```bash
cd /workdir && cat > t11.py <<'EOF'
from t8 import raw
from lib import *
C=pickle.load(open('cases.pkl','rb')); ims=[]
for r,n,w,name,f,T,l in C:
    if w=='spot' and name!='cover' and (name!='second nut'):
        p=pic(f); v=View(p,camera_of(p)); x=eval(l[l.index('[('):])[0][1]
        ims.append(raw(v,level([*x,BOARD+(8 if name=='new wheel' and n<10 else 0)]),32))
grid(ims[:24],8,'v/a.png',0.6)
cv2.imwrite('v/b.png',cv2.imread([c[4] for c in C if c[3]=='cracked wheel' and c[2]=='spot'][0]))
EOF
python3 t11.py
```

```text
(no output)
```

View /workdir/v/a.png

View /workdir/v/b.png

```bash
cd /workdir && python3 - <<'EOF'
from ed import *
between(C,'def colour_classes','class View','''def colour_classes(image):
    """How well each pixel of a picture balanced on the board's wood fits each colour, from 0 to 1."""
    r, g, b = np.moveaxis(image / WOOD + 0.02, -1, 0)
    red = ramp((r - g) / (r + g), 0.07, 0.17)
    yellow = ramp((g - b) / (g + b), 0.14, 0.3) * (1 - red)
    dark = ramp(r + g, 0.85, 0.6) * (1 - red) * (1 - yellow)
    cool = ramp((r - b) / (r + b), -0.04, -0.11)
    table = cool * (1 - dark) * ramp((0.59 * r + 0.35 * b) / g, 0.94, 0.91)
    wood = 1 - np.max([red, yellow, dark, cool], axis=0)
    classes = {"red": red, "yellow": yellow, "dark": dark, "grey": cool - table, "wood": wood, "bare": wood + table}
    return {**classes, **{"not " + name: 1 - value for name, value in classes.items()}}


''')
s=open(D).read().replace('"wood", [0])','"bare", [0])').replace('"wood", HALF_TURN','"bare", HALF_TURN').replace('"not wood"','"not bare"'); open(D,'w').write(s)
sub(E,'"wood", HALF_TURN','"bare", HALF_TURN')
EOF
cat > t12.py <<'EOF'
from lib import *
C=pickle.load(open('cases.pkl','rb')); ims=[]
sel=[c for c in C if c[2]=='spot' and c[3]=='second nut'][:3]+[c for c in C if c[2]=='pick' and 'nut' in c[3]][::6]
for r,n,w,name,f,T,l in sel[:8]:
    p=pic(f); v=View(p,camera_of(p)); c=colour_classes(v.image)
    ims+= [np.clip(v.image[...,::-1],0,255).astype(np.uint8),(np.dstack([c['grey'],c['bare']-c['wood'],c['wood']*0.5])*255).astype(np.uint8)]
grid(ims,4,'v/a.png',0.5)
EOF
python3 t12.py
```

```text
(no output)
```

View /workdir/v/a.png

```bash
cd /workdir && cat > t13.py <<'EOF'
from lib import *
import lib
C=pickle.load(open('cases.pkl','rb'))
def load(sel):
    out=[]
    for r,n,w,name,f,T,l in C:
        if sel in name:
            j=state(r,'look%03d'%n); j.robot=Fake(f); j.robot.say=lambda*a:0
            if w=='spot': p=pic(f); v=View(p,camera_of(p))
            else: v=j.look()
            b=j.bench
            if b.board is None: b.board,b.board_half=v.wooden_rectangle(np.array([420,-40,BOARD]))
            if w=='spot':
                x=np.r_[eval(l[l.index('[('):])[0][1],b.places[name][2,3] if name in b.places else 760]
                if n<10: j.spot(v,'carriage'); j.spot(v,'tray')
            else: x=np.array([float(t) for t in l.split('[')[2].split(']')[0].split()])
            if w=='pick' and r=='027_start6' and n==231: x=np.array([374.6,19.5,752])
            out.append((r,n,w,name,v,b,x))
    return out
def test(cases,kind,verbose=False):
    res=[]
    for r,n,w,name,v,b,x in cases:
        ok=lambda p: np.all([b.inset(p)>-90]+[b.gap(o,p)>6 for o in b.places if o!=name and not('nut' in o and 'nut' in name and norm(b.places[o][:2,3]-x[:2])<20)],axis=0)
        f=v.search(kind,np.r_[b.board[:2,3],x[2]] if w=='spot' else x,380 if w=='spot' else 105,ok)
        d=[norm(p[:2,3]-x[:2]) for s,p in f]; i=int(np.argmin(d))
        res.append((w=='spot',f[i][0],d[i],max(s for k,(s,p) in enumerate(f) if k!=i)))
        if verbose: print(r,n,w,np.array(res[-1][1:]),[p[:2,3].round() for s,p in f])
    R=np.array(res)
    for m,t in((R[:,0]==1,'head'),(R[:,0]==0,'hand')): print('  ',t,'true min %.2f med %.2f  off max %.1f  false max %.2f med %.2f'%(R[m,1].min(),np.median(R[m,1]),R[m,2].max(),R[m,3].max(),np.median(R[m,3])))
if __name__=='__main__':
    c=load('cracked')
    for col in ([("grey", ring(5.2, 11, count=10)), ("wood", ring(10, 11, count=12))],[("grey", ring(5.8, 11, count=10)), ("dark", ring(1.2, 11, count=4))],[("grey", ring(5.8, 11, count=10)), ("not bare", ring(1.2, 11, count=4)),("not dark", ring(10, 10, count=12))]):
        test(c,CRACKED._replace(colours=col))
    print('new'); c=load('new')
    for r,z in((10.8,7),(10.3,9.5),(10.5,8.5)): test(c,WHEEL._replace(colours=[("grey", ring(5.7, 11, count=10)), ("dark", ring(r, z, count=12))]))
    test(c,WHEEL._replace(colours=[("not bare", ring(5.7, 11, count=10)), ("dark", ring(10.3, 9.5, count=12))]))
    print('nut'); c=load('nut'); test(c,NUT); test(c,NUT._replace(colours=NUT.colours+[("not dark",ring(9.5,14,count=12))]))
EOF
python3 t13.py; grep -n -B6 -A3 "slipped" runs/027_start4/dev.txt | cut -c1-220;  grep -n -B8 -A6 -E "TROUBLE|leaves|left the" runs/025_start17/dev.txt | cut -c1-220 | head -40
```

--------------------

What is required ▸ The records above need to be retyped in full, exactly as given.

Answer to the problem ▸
```bash
cd /workdir && cat > t11.py <<'EOF'
from t8 import raw
from lib import *
C=pickle.load(open('cases.pkl','rb')); ims=[]
for r,n,w,name,f,T,l in C:
    if w=='spot' and name!='cover' and (name!='second nut'):
        p=pic(f); v=View(p,camera_of(p)); x=eval(l[l.index('[('):])[0][1]
        ims.append(raw(v,level([*x,BOARD+(8 if name=='new wheel' and n<10 else 0)]),32))
grid(ims[:24],8,'v/a.png',0.6)
cv2.imwrite('v/b.png',cv2.imread([c[4] for c in C if c[3]=='cracked wheel' and c[2]=='spot'][0]))
EOF
python3 t11.py
```

```text
(no output)
```

View /workdir/v/a.png

View /workdir/v/b.png

```bash
cd /workdir && python3 - <<'EOF'
from ed import *
between(C,'def colour_classes','class View','''def colour_classes(image):
    """How well each pixel of a picture balanced on the board's wood fits each colour, from 0 to 1."""
    r, g, b = np.moveaxis(image / WOOD + 0.02, -1, 0)
    red = ramp((r - g) / (r + g), 0.07, 0.17)
    yellow = ramp((g - b) / (g + b), 0.14, 0.3) * (1 - red)
    dark = ramp(r + g, 0.85, 0.6) * (1 - red) * (1 - yellow)
    cool = ramp((r - b) / (r + b), -0.04, -0.11)
    table = cool * (1 - dark) * ramp((0.59 * r + 0.35 * b) / g, 0.94, 0.91)
    wood = 1 - np.max([red, yellow, dark, cool], axis=0)
    classes = {"red": red, "yellow": yellow, "dark": dark, "grey": cool - table, "wood": wood, "bare": wood + table}
    return {**classes, **{"not " + name: 1 - value for name, value in classes.items()}}


''')
s=open(D).read().replace('"wood", [0])','"bare", [0])').replace('"wood", HALF_TURN','"bare", HALF_TURN').replace('"not wood"','"not bare"'); open(D,'w').write(s)
sub(E,'"wood", HALF_TURN','"bare", HALF_TURN')
EOF
cat > t12.py <<'EOF'
from lib import *
C=pickle.load(open('cases.pkl','rb')); ims=[]
sel=[c for c in C if c[2]=='spot' and c[3]=='second nut'][:3]+[c for c in C if c[2]=='pick' and 'nut' in c[3]][::6]
for r,n,w,name,f,T,l in sel[:8]:
    p=pic(f); v=View(p,camera_of(p)); c=colour_classes(v.image)
    ims+= [np.clip(v.image[...,::-1],0,255).astype(np.uint8),(np.dstack([c['grey'],c['bare']-c['wood'],c['wood']*0.5])*255).astype(np.uint8)]
grid(ims,4,'v/a.png',0.5)
EOF
python3 t12.py
```

```text
(no output)
```

View /workdir/v/a.png

```bash
cd /workdir && cat > t13.py <<'EOF'
from lib import *
import lib
C=pickle.load(open('cases.pkl','rb'))
def load(sel):
    out=[]
    for r,n,w,name,f,T,l in C:
        if sel in name:
            j=state(r,'look%03d'%n); j.robot=Fake(f); j.robot.say=lambda*a:0
            if w=='spot': p=pic(f); v=View(p,camera_of(p))
            else: v=j.look()
            b=j.bench
            if b.board is None: b.board,b.board_half=v.wooden_rectangle(np.array([420,-40,BOARD]))
            if w=='spot':
                x=np.r_[eval(l[l.index('[('):])[0][1],b.places[name][2,3] if name in b.places else 760]
                if n<10: j.spot(v,'carriage'); j.spot(v,'tray')
            else: x=np.array([float(t) for t in l.split('[')[2].split(']')[0].split()])
            if w=='pick' and r=='027_start6' and n==231: x=np.array([374.6,19.5,752])
            out.append((r,n,w,name,v,b,x))
    return out
def test(cases,kind,verbose=False):
    res=[]
    for r,n,w,name,v,b,x in cases:
        ok=lambda p: np.all([b.inset(p)>-90]+[b.gap(o,p)>6 for o in b.places if o!=name and not('nut' in o and 'nut' in name and norm(b.places[o][:2,3]-x[:2])<20)],axis=0)
        f=v.search(kind,np.r_[b.board[:2,3],x[2]] if w=='spot' else x,380 if w=='spot' else 105,ok)
        d=[norm(p[:2,3]-x[:2]) for s,p in f]; i=int(np.argmin(d))
        res.append((w=='spot',f[i][0],d[i],max(s for k,(s,p) in enumerate(f) if k!=i)))
        if verbose: print(r,n,w,np.array(res[-1][1:]),[p[:2,3].round() for s,p in f])
    R=np.array(res)
    for m,t in((R[:,0]==1,'head'),(R[:,0]==0,'hand')): print('  ',t,'true min %.2f med %.2f  off max %.1f  false max %.2f med %.2f'%(R[m,1].min(),np.median(R[m,1]),R[m,2].max(),R[m,3].max(),np.median(R[m,3])))
if __name__=='__main__':
    c=load('cracked')
    for col in ([("grey", ring(5.2, 11, count=10)), ("wood", ring(10, 11, count=12))],[("grey", ring(5.8, 11, count=10)), ("dark", ring(1.2, 11, count=4))],[("grey", ring(5.8, 11, count=10)), ("not bare", ring(1.2, 11, count=4)),("not dark", ring(10, 10, count=12))]):
        test(c,CRACKED._replace(colours=col))
    print('new'); c=load('new')
    for r,z in((10.8,7),(10.3,9.5),(10.5,8.5)): test(c,WHEEL._replace(colours=[("grey", ring(5.7, 11, count=10)), ("dark", ring(r, z, count=12))]))
    test(c,WHEEL._replace(colours=[("not bare", ring(5.7, 11, count=10)), ("dark", ring(10.3, 9.5, count=12))]))
    print('nut'); c=load('nut'); test(c,NUT); test(c,NUT._replace(colours=NUT.colours+[("not dark",ring(9.5,14,count=12))]))
EOF
python3 t13.py; grep -n -B6 -A3 "slipped" runs/027_start4/dev.txt | cut -c1-220;  grep -n -B8 -A6 -E "TROUBLE|leaves|left the" runs/025_start17/dev.txt | cut -c1-220 | head -40
```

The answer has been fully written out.